Imagine a curry puff had a ménage a trois with a samosa and a spring roll, and you’re halfway to what a bis keemiya is. Stuffed with gently sautéed, shredded cabbage, hardboiled eggs and spiced onions, the pastry is light and flaky, and delightfully chewy. They’re also way too easy to make for something this tasty.
Kulhi boakiba or fish cakes have been eaten by Maldivians for thousands of years, particularly on special occasions like festivals and feasts. Prepared with smoked tuna, grated coconut, chopped chili peppers, ginger and rice, the fish cake is also eaten as a short-eat during evening tea.
It’s a traditional Maldivian fish soup spiked with spices and citrus. Fresh tuna is the primary component, providing that all-important umami flavor to the soup. Cubes of fish are cooked up with water and curry leaves, onion, garlic and chilli, and then the whole lot is seasoned with crunchy fried onions and a spritz of lime. It’s ridiculously simple, but somehow manages to be both the perfect winter-warmer and clean, fresh soup for summer.

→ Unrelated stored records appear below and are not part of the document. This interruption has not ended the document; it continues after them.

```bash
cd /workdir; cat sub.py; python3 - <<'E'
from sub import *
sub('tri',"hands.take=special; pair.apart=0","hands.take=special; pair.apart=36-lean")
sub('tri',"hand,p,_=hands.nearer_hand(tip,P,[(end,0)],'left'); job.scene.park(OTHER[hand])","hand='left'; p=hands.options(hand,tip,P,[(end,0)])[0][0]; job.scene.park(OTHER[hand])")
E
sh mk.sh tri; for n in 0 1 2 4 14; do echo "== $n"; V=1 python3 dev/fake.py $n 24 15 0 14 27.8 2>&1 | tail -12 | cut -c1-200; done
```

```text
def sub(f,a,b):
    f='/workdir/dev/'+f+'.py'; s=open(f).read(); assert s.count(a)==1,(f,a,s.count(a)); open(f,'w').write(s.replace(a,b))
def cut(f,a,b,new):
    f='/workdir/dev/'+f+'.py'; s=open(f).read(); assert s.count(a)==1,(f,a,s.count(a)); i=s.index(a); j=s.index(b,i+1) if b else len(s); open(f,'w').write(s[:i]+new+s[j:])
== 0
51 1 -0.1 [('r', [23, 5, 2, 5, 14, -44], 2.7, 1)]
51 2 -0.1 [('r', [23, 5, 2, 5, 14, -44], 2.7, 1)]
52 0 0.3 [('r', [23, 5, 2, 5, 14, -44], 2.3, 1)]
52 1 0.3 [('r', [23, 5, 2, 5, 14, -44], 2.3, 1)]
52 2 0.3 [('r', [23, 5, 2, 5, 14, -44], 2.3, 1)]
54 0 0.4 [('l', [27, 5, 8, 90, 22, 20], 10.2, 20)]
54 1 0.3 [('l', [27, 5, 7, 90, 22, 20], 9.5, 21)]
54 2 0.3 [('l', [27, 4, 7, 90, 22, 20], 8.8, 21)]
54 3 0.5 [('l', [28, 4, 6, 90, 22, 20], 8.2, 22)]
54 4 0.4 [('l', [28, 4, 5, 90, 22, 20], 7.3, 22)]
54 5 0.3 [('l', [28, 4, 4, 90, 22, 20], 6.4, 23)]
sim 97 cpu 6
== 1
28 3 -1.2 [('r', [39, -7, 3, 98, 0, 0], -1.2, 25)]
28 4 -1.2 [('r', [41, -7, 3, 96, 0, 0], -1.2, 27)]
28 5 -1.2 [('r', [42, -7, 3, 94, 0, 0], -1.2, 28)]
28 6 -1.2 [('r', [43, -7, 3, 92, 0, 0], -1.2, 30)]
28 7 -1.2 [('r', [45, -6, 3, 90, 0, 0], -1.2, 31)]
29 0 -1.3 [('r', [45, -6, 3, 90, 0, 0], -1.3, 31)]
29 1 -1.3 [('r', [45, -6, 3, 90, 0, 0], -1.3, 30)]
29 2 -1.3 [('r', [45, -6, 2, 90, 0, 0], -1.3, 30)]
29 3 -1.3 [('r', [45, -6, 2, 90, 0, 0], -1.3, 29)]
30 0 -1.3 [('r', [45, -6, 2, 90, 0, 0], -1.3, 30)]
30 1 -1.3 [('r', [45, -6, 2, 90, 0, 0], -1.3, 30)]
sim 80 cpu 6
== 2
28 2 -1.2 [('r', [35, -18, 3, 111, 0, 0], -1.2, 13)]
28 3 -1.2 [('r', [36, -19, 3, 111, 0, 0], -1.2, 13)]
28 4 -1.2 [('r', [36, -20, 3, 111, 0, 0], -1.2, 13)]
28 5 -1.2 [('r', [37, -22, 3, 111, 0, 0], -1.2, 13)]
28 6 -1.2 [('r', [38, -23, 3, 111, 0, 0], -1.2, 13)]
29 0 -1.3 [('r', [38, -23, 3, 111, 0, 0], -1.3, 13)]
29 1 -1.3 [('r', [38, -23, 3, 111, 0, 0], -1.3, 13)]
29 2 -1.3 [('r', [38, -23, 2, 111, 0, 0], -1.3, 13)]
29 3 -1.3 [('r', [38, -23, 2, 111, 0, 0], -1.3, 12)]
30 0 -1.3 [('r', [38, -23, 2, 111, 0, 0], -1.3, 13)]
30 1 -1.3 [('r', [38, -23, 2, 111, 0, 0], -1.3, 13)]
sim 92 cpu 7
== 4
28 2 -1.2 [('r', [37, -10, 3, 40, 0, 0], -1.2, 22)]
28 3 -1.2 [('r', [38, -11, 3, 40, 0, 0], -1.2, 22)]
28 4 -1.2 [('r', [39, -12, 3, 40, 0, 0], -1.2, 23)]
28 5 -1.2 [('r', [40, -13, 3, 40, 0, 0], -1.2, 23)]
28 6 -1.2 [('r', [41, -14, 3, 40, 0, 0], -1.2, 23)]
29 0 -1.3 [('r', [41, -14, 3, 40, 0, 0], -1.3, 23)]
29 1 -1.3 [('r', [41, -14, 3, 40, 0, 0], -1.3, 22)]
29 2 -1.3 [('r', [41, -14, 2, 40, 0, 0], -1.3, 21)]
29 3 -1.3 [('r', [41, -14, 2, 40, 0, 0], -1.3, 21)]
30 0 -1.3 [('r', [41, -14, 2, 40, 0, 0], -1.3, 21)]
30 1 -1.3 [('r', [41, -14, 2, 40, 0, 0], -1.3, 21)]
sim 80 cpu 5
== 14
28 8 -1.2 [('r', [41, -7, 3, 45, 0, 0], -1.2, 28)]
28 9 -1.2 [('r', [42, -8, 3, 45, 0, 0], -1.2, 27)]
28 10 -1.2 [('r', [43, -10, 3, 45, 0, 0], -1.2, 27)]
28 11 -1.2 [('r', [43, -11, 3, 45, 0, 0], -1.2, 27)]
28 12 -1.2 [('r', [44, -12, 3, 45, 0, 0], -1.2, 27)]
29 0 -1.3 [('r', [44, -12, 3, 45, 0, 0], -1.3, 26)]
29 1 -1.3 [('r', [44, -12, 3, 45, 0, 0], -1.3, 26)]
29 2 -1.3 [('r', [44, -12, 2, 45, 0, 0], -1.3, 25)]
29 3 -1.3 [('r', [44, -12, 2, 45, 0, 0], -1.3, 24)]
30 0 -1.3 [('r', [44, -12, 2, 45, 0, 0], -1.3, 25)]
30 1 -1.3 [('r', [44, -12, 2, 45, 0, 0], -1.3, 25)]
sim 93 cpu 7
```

Curries are one of the most popular dishes in Maldivian cuisine and vary from fish and chicken curries to vegetable curries, rich with spices and exotic flavors. Top of the curry dishes is Mas Riha, which is made with diced fresh tuna, coconut, peppers, and plenty of fresh chilies, while a chicken curry known as Kukulhu Riha is also a favorite filled with a different mixture of spices.
Mas huni is a famous tuna salad with coconut that is traditionally eaten for breakfast with chapati bread. The fresh, spicy dish is made with tuna, coconut, chili, and onion, blended, seasoned and served with chapati bread.
Somewhere between a salad and a salsa, boshi mashuni is a blend of shredded, blanched (but still crunchy) banana flowers, fresh coconut and spices. It’s zingy with lime, hot with onion and Maldivian chilli (you can of course use regular chillies, just make sure they’re hot ones like bird’s eyes), with a savoury background thanks to curry leaves, turmeric and cumin. Find the recipe here and be blown away by the fact that it’s also pretty much a health food, which frankly feels irrelevant with something this gorgeous to eat.
Aluvi Boakibaa is a sweet cassava and coconut cake that melts in the mouth and transports one to heaven! It is liked by locals and tourists alike making it an integral part of food in the Maldives.